I had a conversation with @Jbutler-helpful on March 16th, 2023 about the Open-Know-Where as an initiative.
The main points of discussion were:
- OKW’s current tools, documentation, and the shown list of resources:
- Prototype Folium map:
This map is generated using Python, by reading database files. This example uses GeoJson but it can be used to read, CSV, Sqlite, and so on converting the files to Dataframes.
Link: Prototype map
- Data analysis of machines in Fab Labs:
This is a data scrapping exercise where data from fablabs.io has been analyzed and matched to Fablab locations with the output being a quantification of machines, and classification of machines by clustering tags to the [‘3d printing’, ‘laser’, ‘precision_milling’, ‘cnc_milling’, ‘vinyl_cutting’] capabilities classification.

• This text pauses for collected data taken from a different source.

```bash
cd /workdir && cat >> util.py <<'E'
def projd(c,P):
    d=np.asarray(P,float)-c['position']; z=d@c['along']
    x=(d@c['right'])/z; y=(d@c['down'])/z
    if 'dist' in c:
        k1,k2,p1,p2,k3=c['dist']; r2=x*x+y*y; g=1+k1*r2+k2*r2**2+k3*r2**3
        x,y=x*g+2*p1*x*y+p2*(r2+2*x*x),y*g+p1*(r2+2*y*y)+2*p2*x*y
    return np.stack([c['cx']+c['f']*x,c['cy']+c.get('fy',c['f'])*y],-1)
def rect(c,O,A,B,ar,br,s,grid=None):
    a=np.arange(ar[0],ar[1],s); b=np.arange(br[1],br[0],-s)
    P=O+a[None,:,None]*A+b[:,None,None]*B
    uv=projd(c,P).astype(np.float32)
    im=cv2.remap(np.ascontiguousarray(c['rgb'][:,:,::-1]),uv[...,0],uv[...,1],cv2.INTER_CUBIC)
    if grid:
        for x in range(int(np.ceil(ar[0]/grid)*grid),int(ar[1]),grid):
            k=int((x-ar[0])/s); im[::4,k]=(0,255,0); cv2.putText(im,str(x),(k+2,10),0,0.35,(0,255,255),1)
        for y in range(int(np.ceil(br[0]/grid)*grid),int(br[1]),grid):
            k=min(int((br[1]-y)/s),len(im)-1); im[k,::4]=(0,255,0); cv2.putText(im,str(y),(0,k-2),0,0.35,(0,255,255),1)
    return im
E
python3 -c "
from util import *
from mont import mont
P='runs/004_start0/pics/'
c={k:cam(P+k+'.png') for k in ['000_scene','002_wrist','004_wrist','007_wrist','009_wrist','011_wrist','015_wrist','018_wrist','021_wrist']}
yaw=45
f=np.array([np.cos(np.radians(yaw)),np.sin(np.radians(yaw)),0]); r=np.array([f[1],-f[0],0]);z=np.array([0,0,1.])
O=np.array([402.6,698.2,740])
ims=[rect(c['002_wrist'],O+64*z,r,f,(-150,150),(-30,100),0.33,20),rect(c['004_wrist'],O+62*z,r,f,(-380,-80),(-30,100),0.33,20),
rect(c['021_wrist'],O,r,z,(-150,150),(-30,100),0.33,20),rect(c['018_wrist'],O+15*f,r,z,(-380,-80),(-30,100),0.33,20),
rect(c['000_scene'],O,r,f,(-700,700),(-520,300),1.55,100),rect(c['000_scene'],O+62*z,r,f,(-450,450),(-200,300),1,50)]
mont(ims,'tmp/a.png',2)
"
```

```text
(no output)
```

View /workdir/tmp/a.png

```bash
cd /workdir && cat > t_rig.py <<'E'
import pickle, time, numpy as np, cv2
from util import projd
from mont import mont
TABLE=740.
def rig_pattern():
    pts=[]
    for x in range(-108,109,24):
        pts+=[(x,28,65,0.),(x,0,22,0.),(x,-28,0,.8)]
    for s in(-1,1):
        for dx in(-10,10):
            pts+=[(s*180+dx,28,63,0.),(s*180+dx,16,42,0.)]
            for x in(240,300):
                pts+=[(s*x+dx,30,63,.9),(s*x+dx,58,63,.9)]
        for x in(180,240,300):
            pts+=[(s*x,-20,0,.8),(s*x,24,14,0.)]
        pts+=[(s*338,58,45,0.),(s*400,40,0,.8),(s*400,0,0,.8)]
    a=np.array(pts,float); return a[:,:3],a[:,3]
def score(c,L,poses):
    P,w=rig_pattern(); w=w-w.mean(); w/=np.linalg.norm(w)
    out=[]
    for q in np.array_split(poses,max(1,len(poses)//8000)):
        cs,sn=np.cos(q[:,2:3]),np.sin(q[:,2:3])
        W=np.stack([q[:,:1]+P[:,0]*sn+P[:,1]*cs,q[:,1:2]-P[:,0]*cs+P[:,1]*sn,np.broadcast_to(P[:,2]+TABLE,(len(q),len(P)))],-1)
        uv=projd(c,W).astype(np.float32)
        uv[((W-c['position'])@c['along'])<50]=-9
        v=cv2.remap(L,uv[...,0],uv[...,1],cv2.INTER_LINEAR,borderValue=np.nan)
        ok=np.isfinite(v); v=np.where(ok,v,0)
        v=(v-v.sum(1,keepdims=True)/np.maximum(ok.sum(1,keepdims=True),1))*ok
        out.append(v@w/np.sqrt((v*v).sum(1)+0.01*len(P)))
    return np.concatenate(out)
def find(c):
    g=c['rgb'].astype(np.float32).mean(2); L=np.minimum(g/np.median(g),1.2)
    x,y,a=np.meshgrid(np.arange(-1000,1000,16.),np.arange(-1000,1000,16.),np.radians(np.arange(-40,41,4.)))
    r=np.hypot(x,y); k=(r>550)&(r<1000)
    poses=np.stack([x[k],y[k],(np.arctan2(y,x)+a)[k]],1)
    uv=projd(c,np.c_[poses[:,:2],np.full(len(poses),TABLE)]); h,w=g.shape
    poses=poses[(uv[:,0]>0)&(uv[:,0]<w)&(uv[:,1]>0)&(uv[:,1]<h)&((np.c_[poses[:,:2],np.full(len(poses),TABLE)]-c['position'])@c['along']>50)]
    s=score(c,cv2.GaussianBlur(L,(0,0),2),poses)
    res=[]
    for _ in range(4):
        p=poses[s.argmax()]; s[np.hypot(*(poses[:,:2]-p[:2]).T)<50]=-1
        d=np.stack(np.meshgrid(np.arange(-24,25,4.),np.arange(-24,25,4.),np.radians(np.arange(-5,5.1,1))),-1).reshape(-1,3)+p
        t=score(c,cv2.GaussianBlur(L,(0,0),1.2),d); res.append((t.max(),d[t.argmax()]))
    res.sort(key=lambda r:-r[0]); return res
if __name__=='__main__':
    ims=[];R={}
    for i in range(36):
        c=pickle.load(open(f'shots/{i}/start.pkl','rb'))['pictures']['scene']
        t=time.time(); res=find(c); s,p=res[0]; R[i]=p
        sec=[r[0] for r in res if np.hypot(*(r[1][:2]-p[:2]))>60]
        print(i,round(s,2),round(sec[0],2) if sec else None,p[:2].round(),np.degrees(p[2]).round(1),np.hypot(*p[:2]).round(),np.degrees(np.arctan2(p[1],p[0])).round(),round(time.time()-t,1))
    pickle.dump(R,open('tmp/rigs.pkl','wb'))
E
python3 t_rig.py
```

Link: Machines in FabLabs classification, geolocation, and data analysis.
- Current infrastructure of the OKW:
- OKW Map diagram:
This diagram represents the current workstream (That is a work in progress) for the OKW map of manufacturing.
Link: OKW map page
We talked about these initiatives:
OKH intersection with OKW:
- Machines classification process and taxonomy:
- Description: Taxonomy that defines and classifies the machines by Machine type, Manufacture process, and Material type inputs.
- Matching OKH and OKW.
- Description: Match OKH and OKW documents by Geographical area, manufacturing process, production rates, and materials.
- Book recommendations:
- Requests by James:
- Add James to the communications stream and keep frequent meetups about OKW. Done, passed to @schutton.
- Have an OKW standard specification ERD description document in YAML format.
- How to export Jupyter notebooks to interactive HTML files.
- Summary of Jupyter notebooks by IoPA DevOps.